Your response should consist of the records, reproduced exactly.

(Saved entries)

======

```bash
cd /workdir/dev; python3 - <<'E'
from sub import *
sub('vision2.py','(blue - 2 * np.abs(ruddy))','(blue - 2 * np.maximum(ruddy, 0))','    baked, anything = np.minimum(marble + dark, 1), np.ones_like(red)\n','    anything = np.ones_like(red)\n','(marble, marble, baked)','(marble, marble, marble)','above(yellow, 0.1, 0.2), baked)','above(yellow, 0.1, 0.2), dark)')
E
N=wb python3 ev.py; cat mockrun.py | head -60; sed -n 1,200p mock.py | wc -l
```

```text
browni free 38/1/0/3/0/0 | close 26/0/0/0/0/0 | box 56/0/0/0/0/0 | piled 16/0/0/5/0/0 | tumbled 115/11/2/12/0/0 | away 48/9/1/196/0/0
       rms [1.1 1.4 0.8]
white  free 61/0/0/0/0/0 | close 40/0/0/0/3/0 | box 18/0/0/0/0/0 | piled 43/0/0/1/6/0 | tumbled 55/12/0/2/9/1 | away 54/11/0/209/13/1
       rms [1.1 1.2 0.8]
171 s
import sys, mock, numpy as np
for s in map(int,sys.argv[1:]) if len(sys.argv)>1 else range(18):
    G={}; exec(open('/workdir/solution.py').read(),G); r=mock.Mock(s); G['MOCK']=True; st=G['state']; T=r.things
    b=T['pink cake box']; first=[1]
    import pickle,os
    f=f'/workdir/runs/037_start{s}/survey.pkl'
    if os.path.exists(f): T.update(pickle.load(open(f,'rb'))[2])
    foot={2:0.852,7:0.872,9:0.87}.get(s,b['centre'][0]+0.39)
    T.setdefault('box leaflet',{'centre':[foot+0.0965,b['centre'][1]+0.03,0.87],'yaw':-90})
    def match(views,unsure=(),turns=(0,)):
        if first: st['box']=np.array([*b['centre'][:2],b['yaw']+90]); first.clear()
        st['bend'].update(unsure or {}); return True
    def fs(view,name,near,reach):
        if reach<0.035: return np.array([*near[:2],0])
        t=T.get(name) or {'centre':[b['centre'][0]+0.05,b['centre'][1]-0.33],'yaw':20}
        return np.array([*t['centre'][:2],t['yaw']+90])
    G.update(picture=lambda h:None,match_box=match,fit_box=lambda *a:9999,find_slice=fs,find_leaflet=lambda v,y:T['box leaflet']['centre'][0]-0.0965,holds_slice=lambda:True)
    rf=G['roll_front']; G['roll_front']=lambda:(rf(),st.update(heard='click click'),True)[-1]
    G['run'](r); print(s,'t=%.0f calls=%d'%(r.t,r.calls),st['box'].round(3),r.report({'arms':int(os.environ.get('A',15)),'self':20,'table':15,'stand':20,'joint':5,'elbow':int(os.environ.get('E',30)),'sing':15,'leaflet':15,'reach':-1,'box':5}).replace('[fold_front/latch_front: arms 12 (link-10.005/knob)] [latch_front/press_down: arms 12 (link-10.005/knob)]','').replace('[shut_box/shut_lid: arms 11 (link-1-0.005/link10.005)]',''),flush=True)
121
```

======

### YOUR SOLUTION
```bash
cd /workdir/dev; python3 - <<'E'
from sub import *
sub('vision2.py','(blue - 2 * np.abs(ruddy))','(blue - 2 * np.maximum(ruddy, 0))','    baked, anything = np.minimum(marble + dark, 1), np.ones_like(red)\n','    anything = np.ones_like(red)\n','(marble, marble, baked)','(marble, marble, marble)','above(yellow, 0.1, 0.2), baked)','above(yellow, 0.1, 0.2), dark)')
E
N=wb python3 ev.py; cat mockrun.py | head -60; sed -n 1,200p mock.py | wc -l
```

```text
browni free 38/1/0/3/0/0 | close 26/0/0/0/0/0 | box 56/0/0/0/0/0 | piled 16/0/0/5/0/0 | tumbled 115/11/2/12/0/0 | away 48/9/1/196/0/0
       rms [1.1 1.4 0.8]
white  free 61/0/0/0/0/0 | close 40/0/0/0/3/0 | box 18/0/0/0/0/0 | piled 43/0/0/1/6/0 | tumbled 55/12/0/2/9/1 | away 54/11/0/209/13/1
       rms [1.1 1.2 0.8]
171 s
import sys, mock, numpy as np
for s in map(int,sys.argv[1:]) if len(sys.argv)>1 else range(18):
    G={}; exec(open('/workdir/solution.py').read(),G); r=mock.Mock(s); G['MOCK']=True; st=G['state']; T=r.things
    b=T['pink cake box']; first=[1]
    import pickle,os
    f=f'/workdir/runs/037_start{s}/survey.pkl'
    if os.path.exists(f): T.update(pickle.load(open(f,'rb'))[2])
    foot={2:0.852,7:0.872,9:0.87}.get(s,b['centre'][0]+0.39)
    T.setdefault('box leaflet',{'centre':[foot+0.0965,b['centre'][1]+0.03,0.87],'yaw':-90})
    def match(views,unsure=(),turns=(0,)):
        if first: st['box']=np.array([*b['centre'][:2],b['yaw']+90]); first.clear()
        st['bend'].update(unsure or {}); return True
    def fs(view,name,near,reach):
        if reach<0.035: return np.array([*near[:2],0])
        t=T.get(name) or {'centre':[b['centre'][0]+0.05,b['centre'][1]-0.33],'yaw':20}
        return np.array([*t['centre'][:2],t['yaw']+90])
    G.update(picture=lambda h:None,match_box=match,fit_box=lambda *a:9999,find_slice=fs,find_leaflet=lambda v,y:T['box leaflet']['centre'][0]-0.0965,holds_slice=lambda:True)
    rf=G['roll_front']; G['roll_front']=lambda:(rf(),st.update(heard='click click'),True)[-1]
    G['run'](r); print(s,'t=%.0f calls=%d'%(r.t,r.calls),st['box'].round(3),r.report({'arms':int(os.environ.get('A',15)),'self':20,'table':15,'stand':20,'joint':5,'elbow':int(os.environ.get('E',30)),'sing':15,'leaflet':15,'reach':-1,'box':5}).replace('[fold_front/latch_front: arms 12 (link-10.005/knob)] [latch_front/press_down: arms 12 (link-10.005/knob)]','').replace('[shut_box/shut_lid: arms 11 (link-1-0.005/link10.005)]',''),flush=True)
121
```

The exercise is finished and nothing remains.